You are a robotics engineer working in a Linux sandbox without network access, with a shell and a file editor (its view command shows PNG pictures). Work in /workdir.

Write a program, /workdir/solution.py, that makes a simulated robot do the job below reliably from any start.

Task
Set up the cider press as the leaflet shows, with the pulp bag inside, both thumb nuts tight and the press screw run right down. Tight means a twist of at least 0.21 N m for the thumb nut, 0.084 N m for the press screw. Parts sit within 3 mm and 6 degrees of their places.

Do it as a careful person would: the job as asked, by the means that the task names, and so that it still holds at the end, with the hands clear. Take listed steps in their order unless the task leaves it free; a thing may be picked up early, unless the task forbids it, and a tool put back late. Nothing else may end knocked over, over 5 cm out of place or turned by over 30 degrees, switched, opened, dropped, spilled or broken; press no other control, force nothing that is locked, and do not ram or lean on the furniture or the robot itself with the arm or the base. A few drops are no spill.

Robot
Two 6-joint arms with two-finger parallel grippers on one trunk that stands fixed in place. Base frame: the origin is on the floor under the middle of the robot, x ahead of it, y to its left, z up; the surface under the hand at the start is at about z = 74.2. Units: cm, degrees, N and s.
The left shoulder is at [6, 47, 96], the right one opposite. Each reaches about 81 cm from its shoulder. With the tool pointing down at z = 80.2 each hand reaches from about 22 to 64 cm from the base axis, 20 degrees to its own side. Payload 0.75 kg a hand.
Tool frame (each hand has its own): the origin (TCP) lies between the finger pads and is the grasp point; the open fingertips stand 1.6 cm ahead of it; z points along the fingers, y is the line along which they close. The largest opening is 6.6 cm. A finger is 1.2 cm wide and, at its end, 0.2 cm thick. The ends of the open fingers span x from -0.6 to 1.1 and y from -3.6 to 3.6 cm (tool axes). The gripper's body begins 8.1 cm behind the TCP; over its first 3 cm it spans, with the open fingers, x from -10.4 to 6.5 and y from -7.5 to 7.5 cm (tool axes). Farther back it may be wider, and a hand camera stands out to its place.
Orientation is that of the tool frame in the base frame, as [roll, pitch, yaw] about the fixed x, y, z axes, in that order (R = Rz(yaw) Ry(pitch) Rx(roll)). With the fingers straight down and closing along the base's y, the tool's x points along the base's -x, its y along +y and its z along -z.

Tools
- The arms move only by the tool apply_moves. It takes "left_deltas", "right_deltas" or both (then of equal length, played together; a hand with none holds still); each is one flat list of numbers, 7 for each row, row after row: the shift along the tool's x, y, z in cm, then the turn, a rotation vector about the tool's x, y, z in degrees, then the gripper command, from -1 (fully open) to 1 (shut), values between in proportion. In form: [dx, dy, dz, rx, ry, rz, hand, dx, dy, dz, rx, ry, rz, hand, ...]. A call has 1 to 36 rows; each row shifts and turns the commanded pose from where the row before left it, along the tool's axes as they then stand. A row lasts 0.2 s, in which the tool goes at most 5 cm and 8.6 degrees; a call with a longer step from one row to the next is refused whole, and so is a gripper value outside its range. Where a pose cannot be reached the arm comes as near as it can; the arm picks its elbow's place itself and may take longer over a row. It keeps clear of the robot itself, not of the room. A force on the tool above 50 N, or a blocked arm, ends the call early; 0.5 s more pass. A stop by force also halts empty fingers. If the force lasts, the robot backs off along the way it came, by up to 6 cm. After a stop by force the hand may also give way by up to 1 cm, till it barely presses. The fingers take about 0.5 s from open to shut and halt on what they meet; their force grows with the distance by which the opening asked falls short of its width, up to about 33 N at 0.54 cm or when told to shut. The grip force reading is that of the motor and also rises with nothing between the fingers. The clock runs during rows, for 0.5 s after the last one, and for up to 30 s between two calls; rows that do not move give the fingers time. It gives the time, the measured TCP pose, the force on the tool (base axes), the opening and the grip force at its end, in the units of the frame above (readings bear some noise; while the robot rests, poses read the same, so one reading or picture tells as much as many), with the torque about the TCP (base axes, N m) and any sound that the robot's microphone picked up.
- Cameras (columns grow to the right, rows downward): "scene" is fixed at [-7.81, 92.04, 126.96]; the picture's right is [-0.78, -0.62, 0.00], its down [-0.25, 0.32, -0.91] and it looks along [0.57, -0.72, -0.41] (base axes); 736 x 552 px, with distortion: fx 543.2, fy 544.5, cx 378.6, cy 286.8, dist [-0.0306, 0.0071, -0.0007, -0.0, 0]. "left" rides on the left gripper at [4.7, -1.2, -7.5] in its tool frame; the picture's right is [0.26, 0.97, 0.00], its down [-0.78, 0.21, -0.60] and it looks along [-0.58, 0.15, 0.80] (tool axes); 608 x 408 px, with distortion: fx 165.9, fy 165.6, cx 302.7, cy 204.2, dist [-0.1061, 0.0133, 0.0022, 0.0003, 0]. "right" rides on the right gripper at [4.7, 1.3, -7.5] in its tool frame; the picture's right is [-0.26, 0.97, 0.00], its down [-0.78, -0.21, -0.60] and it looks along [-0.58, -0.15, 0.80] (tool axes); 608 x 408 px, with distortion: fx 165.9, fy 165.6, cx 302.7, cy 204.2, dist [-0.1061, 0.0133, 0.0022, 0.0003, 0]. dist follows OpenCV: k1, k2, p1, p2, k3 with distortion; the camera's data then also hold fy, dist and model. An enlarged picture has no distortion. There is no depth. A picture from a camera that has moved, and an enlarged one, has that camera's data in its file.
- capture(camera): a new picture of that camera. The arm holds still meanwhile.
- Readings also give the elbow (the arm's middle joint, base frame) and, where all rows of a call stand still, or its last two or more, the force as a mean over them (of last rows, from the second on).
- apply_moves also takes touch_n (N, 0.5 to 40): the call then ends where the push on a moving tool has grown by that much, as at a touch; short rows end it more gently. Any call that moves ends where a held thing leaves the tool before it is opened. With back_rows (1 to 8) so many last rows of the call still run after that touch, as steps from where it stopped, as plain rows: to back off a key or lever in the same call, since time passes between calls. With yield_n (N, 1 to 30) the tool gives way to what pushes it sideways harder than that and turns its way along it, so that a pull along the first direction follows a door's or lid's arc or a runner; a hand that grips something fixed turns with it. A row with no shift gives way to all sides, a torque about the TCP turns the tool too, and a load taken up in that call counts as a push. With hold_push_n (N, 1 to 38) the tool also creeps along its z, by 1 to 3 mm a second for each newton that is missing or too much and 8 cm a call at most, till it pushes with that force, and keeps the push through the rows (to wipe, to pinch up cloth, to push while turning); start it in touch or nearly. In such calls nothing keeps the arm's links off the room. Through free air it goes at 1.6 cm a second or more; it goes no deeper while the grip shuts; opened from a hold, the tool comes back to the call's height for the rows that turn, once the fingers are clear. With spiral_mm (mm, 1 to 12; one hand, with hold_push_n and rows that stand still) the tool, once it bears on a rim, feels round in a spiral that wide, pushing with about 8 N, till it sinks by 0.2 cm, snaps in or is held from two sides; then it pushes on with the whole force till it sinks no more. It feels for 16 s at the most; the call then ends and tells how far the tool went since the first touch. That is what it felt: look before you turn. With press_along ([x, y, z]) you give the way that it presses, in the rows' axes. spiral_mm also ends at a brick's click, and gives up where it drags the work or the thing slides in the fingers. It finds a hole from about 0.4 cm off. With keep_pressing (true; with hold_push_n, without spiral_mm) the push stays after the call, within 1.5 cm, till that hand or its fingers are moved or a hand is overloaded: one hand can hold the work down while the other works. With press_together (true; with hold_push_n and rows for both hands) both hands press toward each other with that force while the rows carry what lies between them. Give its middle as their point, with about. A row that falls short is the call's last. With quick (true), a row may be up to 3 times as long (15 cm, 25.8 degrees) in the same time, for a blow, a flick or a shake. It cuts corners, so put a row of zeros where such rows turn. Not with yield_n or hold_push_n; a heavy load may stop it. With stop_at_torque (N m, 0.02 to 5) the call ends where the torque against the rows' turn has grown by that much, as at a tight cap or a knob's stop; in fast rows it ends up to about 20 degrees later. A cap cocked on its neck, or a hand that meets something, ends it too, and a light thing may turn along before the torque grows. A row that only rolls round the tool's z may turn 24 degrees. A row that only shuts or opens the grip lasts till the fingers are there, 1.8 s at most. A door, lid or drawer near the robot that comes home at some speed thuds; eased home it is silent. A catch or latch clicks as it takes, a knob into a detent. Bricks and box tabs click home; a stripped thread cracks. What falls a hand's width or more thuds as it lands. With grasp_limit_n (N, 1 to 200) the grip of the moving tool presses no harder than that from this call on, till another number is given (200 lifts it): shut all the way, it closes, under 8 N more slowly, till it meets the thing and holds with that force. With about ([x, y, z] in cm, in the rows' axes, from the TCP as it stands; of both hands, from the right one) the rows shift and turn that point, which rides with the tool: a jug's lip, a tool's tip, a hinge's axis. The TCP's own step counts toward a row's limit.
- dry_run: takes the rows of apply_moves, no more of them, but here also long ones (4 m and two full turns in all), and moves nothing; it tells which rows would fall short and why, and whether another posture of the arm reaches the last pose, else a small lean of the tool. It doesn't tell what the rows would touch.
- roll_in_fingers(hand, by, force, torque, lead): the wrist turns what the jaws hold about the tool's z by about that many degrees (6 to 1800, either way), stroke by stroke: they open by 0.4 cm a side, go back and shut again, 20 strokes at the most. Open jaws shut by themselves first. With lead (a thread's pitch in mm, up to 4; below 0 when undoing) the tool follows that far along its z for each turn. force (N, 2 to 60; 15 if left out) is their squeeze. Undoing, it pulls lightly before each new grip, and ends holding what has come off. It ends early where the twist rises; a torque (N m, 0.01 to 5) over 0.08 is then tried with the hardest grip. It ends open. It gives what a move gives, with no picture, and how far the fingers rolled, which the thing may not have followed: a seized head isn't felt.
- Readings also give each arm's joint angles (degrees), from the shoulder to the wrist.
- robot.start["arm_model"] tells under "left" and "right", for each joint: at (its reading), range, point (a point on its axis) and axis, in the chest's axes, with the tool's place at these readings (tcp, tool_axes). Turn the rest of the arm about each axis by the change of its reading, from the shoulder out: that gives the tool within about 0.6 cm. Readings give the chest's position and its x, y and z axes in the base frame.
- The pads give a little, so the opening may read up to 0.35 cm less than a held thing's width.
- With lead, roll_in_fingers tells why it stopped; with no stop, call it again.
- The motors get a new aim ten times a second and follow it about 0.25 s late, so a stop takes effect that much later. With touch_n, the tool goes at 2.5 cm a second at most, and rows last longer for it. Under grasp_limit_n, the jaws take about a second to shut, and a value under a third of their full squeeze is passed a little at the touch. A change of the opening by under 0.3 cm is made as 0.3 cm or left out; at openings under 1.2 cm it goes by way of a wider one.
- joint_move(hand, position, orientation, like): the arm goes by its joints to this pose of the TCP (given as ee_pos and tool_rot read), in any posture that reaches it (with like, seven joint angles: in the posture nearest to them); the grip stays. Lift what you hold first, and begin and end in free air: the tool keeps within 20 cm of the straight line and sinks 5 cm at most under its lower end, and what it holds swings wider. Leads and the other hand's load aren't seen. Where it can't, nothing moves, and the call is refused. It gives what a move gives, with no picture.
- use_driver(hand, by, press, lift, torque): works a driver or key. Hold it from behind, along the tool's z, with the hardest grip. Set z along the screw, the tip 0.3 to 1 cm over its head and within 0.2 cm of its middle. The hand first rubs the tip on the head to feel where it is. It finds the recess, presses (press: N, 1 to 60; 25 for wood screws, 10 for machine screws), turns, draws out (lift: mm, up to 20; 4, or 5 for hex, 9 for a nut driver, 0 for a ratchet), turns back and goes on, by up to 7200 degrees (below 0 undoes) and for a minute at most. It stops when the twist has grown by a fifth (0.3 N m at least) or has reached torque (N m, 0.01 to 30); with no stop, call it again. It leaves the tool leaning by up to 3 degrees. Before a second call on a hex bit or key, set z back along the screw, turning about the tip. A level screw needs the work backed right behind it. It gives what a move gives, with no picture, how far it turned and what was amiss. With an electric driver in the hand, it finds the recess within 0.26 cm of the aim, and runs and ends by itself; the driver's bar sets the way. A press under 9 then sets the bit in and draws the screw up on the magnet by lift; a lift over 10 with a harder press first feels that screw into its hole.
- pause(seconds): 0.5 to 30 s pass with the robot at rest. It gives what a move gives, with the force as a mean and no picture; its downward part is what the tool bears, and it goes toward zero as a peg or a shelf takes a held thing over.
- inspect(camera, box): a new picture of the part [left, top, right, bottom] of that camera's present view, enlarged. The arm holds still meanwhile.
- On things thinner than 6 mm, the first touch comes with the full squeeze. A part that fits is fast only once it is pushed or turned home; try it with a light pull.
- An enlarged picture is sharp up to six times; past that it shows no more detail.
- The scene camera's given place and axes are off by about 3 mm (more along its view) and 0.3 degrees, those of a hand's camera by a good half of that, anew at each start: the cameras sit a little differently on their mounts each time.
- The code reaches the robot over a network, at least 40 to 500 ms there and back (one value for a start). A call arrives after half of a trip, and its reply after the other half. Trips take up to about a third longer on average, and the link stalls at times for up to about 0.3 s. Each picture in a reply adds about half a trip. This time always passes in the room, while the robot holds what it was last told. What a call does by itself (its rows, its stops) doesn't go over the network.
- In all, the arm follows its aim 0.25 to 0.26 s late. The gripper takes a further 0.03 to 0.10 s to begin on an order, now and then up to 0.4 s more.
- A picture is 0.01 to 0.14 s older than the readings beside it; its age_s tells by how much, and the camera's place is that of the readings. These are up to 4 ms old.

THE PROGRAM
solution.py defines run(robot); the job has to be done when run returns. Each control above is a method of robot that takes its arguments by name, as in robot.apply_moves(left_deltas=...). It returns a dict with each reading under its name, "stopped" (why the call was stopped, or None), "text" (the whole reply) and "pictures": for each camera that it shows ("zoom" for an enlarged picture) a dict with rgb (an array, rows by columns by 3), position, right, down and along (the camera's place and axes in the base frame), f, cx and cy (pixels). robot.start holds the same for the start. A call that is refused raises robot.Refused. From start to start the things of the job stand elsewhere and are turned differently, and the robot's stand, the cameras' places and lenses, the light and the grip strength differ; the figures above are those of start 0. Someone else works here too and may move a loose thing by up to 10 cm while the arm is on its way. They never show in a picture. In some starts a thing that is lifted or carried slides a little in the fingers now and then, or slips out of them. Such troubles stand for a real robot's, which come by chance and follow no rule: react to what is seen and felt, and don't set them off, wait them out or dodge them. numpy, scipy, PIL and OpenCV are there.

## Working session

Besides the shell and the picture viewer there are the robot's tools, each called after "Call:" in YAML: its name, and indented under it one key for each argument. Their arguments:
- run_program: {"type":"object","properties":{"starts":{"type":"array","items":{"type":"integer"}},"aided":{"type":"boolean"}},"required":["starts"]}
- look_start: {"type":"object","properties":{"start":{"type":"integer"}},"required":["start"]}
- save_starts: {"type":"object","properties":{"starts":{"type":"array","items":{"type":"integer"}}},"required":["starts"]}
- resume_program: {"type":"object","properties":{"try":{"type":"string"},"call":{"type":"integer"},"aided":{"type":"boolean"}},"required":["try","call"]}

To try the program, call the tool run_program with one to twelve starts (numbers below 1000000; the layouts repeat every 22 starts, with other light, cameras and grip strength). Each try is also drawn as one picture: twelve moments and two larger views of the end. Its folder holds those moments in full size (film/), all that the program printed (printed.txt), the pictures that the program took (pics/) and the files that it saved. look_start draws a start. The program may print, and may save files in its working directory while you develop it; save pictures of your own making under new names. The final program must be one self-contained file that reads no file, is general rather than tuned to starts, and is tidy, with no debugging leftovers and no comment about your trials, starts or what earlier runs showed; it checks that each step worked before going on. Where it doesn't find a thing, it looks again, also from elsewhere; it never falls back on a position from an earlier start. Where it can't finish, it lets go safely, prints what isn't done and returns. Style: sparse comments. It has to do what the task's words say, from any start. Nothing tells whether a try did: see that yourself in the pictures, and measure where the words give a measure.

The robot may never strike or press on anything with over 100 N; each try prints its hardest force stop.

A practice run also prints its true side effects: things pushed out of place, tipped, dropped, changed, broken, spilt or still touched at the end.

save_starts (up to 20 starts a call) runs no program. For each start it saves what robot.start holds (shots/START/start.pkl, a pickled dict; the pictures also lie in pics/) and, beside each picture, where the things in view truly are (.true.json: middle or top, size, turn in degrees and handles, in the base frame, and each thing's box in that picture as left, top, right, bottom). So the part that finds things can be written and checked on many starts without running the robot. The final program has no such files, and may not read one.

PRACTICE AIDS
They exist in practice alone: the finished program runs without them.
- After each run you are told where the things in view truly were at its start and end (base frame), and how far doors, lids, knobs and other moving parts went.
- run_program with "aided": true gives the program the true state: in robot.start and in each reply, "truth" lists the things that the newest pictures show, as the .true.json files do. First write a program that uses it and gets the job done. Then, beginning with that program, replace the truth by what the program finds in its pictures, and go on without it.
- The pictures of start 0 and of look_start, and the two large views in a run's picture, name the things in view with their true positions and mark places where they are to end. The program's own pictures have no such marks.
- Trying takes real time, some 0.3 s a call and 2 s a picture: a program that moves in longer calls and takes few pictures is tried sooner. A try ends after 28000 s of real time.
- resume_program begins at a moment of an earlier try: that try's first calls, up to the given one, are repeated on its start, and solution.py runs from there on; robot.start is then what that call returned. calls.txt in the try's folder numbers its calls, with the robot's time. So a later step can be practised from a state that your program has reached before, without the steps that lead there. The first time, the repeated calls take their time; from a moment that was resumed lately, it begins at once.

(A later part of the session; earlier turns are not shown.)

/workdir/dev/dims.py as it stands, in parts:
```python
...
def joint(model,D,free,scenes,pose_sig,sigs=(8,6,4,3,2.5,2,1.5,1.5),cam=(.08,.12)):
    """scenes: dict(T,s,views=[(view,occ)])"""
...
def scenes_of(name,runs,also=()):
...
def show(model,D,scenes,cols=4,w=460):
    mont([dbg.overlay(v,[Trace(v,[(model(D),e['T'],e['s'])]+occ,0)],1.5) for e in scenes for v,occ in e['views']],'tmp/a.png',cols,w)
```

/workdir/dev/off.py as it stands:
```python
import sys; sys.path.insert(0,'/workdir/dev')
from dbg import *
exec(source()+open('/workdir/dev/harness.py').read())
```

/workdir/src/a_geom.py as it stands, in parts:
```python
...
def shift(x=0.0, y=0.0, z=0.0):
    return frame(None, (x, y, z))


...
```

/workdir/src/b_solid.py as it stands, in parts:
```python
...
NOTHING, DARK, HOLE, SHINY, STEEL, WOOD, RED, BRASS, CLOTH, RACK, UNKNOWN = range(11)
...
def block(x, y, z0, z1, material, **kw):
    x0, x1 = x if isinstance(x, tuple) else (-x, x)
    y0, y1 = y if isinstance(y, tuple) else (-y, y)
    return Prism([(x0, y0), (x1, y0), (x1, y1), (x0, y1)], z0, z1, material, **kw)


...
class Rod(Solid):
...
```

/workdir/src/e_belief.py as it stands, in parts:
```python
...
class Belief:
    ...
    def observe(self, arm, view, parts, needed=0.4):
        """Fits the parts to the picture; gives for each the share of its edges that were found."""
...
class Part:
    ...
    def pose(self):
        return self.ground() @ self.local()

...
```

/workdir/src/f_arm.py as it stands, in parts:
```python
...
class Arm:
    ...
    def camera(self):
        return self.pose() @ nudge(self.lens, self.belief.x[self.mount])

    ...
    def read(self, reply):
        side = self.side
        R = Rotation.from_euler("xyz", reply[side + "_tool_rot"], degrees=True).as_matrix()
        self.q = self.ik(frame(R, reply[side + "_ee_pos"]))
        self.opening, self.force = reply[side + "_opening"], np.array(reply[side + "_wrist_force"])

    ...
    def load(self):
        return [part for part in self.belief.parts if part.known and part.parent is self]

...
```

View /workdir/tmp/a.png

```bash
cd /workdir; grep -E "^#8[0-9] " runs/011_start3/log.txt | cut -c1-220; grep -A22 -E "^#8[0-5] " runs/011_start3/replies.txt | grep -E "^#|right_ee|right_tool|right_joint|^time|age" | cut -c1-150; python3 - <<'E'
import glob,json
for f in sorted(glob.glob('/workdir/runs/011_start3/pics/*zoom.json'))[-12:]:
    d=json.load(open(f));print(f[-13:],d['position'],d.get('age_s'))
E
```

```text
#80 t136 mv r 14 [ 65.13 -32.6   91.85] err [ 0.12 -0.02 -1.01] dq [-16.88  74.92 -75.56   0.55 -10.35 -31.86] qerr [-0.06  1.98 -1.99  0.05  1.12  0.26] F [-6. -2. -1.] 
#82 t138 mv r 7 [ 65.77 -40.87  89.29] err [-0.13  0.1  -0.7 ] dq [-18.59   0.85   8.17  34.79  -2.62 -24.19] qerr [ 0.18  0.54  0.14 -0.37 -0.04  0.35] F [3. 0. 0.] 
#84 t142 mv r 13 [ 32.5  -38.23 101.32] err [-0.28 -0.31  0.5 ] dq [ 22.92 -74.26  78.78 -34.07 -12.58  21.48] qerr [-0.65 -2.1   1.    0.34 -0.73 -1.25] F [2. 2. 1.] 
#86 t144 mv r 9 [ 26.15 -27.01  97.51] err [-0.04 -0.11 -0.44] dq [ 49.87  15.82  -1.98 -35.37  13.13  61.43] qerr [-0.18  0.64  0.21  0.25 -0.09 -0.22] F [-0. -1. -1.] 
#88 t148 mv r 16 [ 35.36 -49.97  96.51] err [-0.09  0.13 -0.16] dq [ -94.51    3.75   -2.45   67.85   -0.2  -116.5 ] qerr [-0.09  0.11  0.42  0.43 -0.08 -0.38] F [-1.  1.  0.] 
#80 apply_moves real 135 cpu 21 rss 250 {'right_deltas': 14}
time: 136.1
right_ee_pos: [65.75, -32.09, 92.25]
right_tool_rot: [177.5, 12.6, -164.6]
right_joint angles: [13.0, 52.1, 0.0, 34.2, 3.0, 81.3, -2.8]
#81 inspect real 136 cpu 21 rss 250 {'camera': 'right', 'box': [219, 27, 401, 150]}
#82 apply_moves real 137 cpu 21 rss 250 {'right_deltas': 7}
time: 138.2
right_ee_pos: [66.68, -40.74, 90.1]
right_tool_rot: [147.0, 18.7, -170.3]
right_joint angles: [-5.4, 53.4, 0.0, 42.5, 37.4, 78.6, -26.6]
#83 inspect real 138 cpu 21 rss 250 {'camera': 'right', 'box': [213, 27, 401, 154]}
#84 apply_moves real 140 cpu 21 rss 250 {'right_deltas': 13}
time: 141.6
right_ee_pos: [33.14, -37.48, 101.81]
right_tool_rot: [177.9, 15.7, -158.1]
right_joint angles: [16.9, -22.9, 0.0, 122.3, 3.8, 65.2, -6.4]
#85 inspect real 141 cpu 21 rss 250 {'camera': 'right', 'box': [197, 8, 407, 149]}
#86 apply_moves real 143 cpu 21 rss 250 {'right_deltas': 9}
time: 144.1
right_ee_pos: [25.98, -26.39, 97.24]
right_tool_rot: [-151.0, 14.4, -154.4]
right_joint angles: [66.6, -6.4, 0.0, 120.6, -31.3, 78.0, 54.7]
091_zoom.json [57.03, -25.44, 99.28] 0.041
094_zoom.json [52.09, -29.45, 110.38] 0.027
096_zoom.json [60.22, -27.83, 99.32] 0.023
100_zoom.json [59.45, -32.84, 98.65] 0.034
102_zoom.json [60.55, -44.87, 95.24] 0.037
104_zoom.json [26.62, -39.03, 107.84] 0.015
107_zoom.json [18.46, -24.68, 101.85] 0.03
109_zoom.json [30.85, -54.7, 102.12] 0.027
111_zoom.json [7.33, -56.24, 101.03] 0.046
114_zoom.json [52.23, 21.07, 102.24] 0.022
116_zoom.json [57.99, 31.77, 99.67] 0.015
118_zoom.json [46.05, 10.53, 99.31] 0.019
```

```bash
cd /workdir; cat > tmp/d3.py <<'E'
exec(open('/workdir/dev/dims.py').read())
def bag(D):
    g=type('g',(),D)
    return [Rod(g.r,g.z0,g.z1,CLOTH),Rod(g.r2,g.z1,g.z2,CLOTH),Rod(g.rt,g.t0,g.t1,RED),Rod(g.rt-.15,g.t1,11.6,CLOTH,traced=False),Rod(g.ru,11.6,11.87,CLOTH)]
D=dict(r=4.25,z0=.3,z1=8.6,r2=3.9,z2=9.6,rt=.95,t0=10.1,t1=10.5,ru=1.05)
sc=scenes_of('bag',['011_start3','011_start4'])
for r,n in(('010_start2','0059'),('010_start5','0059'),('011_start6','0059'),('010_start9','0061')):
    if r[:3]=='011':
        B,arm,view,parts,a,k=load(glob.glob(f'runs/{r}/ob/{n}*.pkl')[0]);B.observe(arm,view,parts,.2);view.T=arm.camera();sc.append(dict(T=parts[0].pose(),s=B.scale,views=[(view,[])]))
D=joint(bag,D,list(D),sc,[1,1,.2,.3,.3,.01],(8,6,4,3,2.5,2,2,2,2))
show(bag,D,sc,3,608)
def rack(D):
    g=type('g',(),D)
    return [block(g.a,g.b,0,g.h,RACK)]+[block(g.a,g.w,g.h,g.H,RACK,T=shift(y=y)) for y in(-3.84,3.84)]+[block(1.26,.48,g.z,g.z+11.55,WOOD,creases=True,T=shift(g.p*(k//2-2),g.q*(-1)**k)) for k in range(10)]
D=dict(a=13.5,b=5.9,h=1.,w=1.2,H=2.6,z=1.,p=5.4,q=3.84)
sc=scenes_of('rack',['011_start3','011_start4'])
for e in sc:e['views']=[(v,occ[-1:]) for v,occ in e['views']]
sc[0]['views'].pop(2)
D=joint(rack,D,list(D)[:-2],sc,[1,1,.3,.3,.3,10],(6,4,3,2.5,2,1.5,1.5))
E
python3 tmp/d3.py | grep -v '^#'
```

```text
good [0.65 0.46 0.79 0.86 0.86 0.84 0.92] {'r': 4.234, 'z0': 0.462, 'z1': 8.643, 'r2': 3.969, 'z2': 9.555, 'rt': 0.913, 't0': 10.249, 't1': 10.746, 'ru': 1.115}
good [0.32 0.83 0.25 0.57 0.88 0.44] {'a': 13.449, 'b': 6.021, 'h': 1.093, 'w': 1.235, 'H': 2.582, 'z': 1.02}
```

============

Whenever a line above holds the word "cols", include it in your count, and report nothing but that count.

2